New York—Prenatal exposure to selective serotonin reuptake inhibitors (SSRIs) is associated with fetal brain development, especially in regions essential for emotional processing, according to a new study.

The report in JAMA Pediatrics, which calls for further research on the potential long-term behavioral and psychological outcomes of the neurodevelopmental changes, suggests that the finding is especially important because SSRI use has increased among pregnant women.

The Columbia University Medical Center–led research team posits that usage of the drugs might be on an upswing because of an increased awareness about the adverse effects of untreated prenatal maternal depression on women and children.

Background information in the article notes that although not much is known about the association between prenatal SSRI and fetal neurodevelopment in humans, animal studies have hinted that perinatal SSRI exposure can alter brain circuitry and produce anxiety and depressive-like behaviors after adolescence.
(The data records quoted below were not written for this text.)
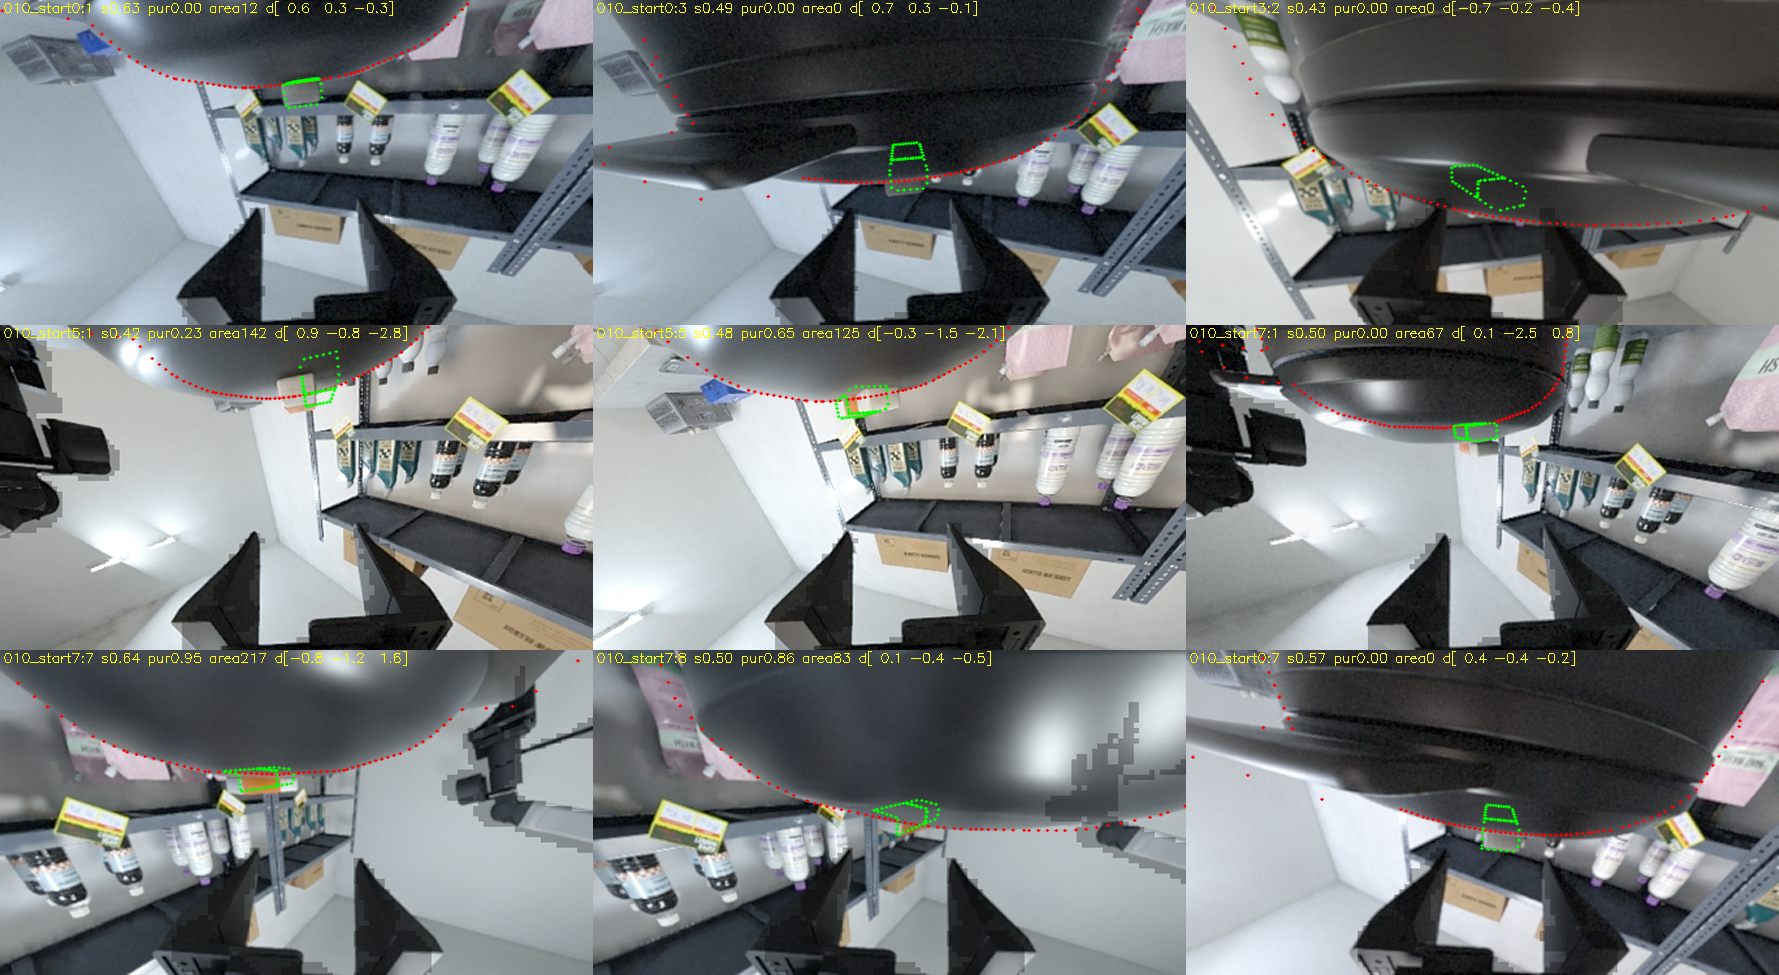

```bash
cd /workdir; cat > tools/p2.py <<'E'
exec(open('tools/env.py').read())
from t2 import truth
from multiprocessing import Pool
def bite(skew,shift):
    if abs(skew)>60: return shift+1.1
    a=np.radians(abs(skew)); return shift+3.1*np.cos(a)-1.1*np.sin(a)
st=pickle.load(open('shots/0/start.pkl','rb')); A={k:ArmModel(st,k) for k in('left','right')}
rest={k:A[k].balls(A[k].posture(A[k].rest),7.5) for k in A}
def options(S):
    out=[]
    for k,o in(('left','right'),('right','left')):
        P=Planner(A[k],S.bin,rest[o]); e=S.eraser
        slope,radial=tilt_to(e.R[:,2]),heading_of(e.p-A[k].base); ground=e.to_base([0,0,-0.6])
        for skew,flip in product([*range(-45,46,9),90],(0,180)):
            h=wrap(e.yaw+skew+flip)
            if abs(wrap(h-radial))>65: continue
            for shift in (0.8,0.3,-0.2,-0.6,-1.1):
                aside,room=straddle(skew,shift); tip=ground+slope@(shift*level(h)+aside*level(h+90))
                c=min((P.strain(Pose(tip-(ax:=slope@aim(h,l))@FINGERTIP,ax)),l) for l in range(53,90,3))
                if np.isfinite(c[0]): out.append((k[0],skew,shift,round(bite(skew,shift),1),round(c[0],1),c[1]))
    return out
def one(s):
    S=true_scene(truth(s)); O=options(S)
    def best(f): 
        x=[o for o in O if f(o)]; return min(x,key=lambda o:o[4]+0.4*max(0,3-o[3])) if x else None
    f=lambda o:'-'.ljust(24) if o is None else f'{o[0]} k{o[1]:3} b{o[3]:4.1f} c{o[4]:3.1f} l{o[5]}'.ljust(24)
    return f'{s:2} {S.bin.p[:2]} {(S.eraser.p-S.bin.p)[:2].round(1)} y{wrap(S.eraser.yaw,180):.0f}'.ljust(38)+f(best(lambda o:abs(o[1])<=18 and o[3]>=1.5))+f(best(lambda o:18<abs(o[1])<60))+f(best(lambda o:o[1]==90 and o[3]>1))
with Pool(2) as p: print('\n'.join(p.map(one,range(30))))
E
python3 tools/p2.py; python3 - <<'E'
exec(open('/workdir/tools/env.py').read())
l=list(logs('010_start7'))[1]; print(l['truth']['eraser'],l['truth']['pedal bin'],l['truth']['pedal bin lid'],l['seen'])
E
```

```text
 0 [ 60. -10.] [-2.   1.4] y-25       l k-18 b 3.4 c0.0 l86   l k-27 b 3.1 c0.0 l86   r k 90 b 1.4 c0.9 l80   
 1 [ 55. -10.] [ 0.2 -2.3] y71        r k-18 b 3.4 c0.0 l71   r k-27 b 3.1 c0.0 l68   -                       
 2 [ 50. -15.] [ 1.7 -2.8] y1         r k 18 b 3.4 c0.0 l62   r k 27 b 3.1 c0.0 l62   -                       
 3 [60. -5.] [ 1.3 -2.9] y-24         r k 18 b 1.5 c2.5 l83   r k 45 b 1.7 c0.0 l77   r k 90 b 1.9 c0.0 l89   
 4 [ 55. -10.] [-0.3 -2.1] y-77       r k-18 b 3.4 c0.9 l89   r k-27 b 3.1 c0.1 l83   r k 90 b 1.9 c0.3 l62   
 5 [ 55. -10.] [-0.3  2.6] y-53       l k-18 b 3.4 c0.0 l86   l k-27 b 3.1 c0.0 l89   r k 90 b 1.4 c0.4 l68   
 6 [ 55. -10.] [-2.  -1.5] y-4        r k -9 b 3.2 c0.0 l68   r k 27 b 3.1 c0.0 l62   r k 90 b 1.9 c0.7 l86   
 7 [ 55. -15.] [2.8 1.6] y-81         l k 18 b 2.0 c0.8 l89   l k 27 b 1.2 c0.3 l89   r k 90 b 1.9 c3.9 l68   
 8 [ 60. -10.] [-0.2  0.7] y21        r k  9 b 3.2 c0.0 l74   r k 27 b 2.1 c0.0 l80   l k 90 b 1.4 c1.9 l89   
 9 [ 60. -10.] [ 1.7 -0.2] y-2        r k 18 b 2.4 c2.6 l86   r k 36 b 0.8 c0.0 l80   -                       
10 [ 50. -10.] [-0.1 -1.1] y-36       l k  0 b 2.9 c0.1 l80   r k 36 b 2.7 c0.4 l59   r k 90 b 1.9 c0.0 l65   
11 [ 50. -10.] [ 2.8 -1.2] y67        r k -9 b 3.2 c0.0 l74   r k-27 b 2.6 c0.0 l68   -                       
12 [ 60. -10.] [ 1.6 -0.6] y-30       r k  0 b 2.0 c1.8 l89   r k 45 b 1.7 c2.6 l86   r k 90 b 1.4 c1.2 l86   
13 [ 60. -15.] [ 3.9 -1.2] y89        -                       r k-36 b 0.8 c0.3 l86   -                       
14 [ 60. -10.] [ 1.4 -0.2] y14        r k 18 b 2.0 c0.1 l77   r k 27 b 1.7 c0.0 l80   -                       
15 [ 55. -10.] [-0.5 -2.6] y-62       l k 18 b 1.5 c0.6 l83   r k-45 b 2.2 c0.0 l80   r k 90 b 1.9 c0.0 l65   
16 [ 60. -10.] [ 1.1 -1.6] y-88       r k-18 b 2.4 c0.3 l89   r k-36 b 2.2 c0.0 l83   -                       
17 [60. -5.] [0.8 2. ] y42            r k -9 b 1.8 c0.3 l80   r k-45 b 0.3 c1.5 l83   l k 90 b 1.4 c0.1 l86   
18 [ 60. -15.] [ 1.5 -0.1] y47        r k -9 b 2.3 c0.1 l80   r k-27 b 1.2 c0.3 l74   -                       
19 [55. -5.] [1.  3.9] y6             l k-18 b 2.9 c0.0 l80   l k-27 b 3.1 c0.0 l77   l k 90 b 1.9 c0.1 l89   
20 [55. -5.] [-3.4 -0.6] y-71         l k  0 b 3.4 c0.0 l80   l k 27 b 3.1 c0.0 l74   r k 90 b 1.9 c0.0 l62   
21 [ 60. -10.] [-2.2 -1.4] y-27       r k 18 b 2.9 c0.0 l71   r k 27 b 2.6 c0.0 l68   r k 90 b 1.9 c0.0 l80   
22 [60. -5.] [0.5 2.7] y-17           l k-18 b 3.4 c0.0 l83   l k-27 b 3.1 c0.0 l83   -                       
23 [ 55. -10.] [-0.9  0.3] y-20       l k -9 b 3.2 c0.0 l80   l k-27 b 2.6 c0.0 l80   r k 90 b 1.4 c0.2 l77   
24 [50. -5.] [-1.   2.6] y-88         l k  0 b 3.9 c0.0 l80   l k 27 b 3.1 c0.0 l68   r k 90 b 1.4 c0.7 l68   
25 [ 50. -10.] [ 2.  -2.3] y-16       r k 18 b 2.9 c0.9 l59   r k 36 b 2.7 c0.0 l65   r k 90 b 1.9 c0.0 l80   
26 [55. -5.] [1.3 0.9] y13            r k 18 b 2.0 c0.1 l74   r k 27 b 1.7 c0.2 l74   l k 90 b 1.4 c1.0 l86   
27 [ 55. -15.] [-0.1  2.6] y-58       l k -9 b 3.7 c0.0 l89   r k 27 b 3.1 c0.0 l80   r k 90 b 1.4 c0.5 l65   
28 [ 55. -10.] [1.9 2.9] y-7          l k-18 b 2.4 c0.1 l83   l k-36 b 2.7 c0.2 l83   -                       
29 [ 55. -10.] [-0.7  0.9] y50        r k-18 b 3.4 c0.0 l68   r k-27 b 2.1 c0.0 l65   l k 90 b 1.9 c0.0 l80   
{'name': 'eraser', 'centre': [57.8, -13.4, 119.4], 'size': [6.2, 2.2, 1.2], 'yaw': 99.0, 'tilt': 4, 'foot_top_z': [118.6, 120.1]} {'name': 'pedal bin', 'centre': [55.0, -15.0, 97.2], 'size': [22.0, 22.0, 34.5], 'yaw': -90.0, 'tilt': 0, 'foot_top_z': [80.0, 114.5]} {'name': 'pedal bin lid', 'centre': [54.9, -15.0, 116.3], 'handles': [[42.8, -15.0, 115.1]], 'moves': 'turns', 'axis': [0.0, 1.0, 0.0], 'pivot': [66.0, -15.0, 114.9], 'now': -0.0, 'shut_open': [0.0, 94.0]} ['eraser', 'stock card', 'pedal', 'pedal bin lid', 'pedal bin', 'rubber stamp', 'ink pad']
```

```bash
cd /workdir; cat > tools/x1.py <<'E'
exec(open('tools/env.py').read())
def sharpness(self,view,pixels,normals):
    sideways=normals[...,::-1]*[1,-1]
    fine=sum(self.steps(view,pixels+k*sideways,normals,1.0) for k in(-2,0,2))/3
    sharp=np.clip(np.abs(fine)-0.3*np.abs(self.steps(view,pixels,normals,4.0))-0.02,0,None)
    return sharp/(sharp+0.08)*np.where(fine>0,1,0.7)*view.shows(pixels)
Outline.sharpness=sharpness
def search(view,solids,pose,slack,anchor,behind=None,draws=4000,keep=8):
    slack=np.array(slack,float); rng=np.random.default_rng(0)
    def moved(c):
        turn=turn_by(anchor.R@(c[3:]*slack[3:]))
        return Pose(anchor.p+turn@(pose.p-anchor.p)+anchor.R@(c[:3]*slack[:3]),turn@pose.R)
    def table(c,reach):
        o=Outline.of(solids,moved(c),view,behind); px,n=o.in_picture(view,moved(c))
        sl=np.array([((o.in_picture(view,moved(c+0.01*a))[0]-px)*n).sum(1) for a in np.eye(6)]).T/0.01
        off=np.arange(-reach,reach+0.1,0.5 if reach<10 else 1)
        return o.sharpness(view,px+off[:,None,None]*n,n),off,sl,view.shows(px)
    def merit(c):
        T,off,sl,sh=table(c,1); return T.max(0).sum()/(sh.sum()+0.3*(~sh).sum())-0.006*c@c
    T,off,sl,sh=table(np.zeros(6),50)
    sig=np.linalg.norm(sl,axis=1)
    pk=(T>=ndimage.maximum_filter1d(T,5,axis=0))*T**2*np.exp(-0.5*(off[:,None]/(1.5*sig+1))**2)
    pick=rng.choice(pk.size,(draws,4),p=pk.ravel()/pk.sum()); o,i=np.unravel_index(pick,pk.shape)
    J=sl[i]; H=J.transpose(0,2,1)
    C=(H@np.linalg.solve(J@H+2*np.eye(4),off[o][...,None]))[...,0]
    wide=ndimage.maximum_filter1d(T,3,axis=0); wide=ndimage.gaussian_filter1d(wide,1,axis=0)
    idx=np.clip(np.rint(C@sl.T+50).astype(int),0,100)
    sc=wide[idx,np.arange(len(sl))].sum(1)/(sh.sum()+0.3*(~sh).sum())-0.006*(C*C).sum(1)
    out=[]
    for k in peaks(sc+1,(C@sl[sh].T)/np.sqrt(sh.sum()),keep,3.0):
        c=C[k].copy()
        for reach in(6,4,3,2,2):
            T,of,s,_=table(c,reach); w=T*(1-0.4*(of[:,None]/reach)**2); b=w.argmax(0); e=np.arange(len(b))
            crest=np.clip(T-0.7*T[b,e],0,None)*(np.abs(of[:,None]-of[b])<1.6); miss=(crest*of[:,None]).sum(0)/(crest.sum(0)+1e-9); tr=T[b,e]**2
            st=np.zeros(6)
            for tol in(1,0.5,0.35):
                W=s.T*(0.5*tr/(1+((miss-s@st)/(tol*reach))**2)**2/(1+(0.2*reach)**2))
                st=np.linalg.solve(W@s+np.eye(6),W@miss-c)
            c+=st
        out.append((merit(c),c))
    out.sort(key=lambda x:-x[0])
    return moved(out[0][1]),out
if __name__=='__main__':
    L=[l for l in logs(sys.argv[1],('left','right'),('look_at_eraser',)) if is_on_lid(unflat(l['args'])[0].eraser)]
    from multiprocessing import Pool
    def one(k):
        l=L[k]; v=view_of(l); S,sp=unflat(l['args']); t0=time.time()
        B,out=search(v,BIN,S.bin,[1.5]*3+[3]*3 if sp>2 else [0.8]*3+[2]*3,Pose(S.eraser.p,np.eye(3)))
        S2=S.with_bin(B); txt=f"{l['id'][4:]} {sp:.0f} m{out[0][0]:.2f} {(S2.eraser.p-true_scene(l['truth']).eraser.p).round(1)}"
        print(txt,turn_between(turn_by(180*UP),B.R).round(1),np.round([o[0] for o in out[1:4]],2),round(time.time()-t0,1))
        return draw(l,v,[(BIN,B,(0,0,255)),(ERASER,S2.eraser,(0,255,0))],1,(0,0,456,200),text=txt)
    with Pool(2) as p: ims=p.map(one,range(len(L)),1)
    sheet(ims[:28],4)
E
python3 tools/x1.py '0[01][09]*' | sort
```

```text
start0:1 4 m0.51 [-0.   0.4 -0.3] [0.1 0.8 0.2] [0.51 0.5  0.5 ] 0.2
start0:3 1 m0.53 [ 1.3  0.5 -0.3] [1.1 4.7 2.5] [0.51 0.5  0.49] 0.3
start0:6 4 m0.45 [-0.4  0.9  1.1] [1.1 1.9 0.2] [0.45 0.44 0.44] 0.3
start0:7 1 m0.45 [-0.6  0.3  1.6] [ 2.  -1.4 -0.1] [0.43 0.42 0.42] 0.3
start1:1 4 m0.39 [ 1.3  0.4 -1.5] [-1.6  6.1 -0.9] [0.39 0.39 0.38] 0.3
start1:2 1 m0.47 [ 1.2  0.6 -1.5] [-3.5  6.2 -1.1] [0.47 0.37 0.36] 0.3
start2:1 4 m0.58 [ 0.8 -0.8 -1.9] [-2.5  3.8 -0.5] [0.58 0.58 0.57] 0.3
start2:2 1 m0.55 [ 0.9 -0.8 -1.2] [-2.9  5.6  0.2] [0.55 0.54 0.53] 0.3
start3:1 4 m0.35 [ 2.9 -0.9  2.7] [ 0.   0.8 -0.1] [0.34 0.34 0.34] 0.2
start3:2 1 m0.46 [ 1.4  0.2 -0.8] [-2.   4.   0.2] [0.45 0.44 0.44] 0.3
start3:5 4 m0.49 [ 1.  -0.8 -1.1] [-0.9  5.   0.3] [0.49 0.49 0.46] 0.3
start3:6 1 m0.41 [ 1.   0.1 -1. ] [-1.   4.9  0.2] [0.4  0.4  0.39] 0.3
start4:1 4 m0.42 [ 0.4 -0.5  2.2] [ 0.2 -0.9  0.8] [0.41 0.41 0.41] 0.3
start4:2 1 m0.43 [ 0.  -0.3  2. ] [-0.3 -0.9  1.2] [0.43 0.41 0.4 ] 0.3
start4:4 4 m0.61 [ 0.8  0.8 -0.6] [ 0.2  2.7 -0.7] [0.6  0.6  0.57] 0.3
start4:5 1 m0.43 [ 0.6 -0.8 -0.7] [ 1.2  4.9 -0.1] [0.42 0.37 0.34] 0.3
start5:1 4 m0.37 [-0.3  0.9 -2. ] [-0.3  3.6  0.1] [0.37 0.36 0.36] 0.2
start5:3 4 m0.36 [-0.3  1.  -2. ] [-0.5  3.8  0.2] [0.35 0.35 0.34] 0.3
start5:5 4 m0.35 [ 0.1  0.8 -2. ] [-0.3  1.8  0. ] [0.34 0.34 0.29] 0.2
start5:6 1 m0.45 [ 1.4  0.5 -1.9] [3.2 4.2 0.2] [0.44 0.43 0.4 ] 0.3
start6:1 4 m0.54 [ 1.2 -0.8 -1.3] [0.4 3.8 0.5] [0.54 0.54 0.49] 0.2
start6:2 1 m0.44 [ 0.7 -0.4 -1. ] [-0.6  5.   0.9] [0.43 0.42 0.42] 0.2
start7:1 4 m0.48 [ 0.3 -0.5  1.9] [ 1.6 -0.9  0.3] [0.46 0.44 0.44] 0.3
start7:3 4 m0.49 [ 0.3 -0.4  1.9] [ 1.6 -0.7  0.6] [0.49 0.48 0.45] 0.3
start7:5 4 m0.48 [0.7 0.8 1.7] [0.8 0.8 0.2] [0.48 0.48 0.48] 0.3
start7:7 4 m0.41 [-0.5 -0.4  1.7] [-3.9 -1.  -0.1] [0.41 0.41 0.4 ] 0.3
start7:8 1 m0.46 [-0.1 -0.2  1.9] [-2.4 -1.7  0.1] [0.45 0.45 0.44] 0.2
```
To try to determine the effects, the researchers focused on 98 infant-mother pairs between 2011 and 2016; 16 infants who had in-utero SSRI exposure self-reported by mothers were compared with 21 infants exposed in utero to untreated maternal depression and 61 other healthy infants without those exposures.

The study team looked at SSRIs and untreated maternal depression, using magnetic resonance imaging (MRI) to estimate gray-matter volume and white matter structural connectivity.

Results were that voxel-based morphometry showed significant gray matter volume expansion in the right amygdala (Cohen d = 0.65; 95% CI, 0.06-1.23) and right insula (Cohen d = 0.86; 95% CI, 0.26-1.14) in SSRI-exposed infants versus both healthy controls and infants exposed to untreated maternal depression.

In addition, in connectome-level analysis of white matter structural connectivity, the SSRI group showed a significant increase in connectivity between the right amygdala and the right insula with a large effect size (Cohen d = 0.99; 95% CI, 0.40-1.57) compared with healthy controls and untreated depression, researchers report.